Desde ese día conversaba con ella a diario y siempre
le daba una rosa, quería mimarla y hacerla feliz. Me di cuenta que la amaba
pero soy un caballero y no quiero presionarla. Con el tiempo me dijo la razón
de su llanto, era a causa de su antigua pareja, un joven al que ella amaba y
que no la hacía feliz, lloraba por que la ilusión y las promesas que este le
hizo no las cumplía, porque aquel que juro protegerla y cuidarla solo la
lastimaba con sus acciones y la única forma de desahogarse era llorando a
diario como lo había venido haciendo desde hace mucho.
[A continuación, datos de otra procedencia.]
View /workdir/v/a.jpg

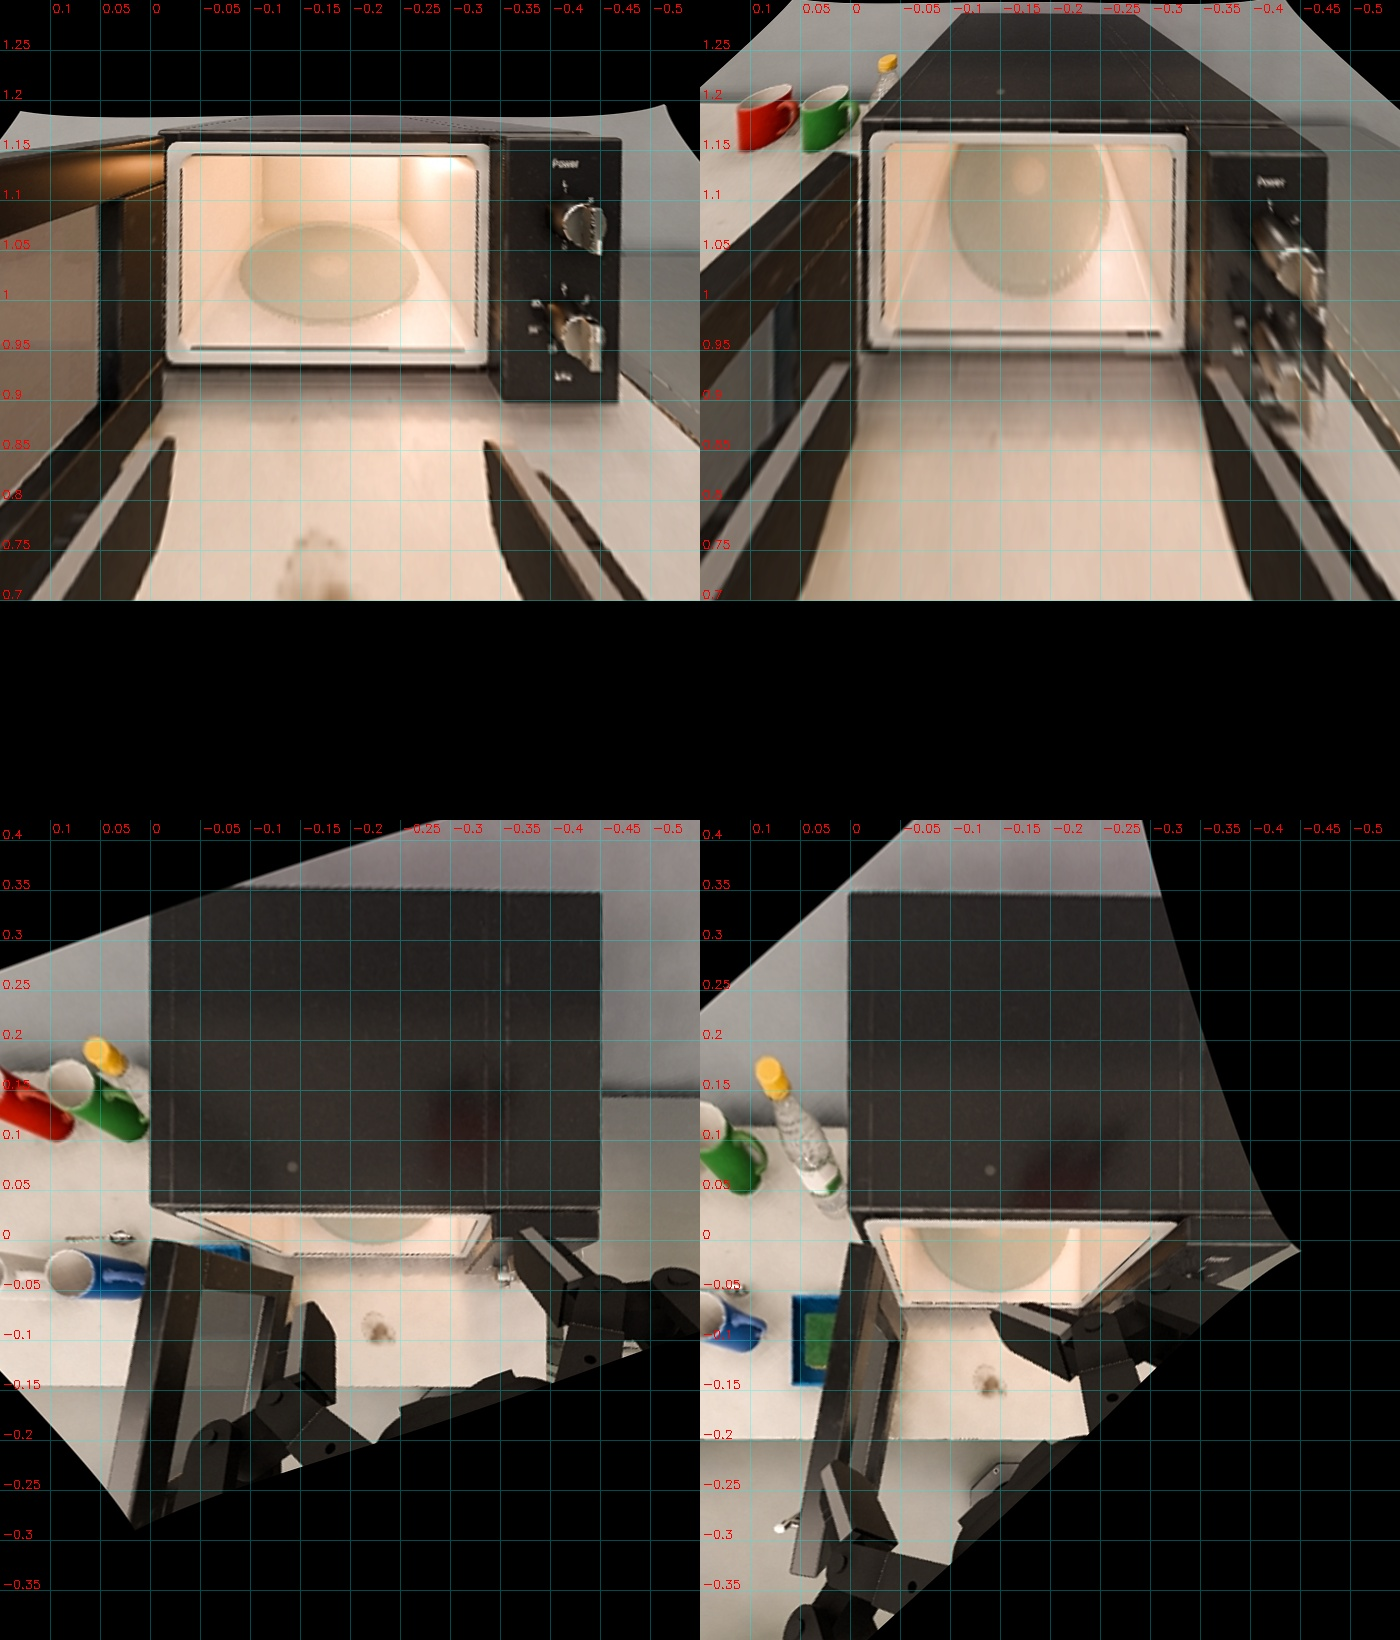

Pero hoy todo cambiara, estoy sentado en aquella
vieja mesa de nuestro café, si, ahora es nuestro porque aquí la conocí, espero
por ella con un enorme ramo de flores, estoy decidido a confesarle mi amor, a
decirle que la haré feliz que luchare por eso y jamás llorara de nuevo, jamás
lo hará por tristeza, serán lagrimas de felicidad. Pensaba en la mejor manera
para decirle que la amaba cuando siento que alguien me cubre los ojos con las
manos, sé que es ella, su aroma la delata, la suavidad de sus manos las conozco
de memoria y así en mi estado de encantamiento hablo en voz alta sin darme
cuenta.
-Mi hermoso ángel- Digo en un descuido.
Ella aparta las manos de mis ojos y se pone de
frente hacia mí, me ve con una cara de sorpresa, como jamás la había visto.
-¿Cómo has dicho?-Dice sorprendida. Yo en cambio me
encuentro sonrojado por mi descuido, no era así como quería decirle que la
amaba.
-Dije “Mi hermoso ángel” pero no fue…-No me dejo
terminar pues puso su dedo índice en mis labios. Se quedo un momento viéndome a
los ojos y sonrió.
-Eso era todo lo que quería escuchar.- Dijo
divertida.-Te amo- Dijo de la forma más tierna y me beso.
Jamás creí que las cosas se dieran así. Una nueva
historia se escribe hoy, la cual
escribiré con plumas de seda y con tinta indeleble para que nunca olvide que yo
la haré feliz.
Bathory Ø.
Nota: Este escrito tiene una dedicatoria muy especial, para una amiga Argentina que me dio la idea para la historia. Te quiero Cami!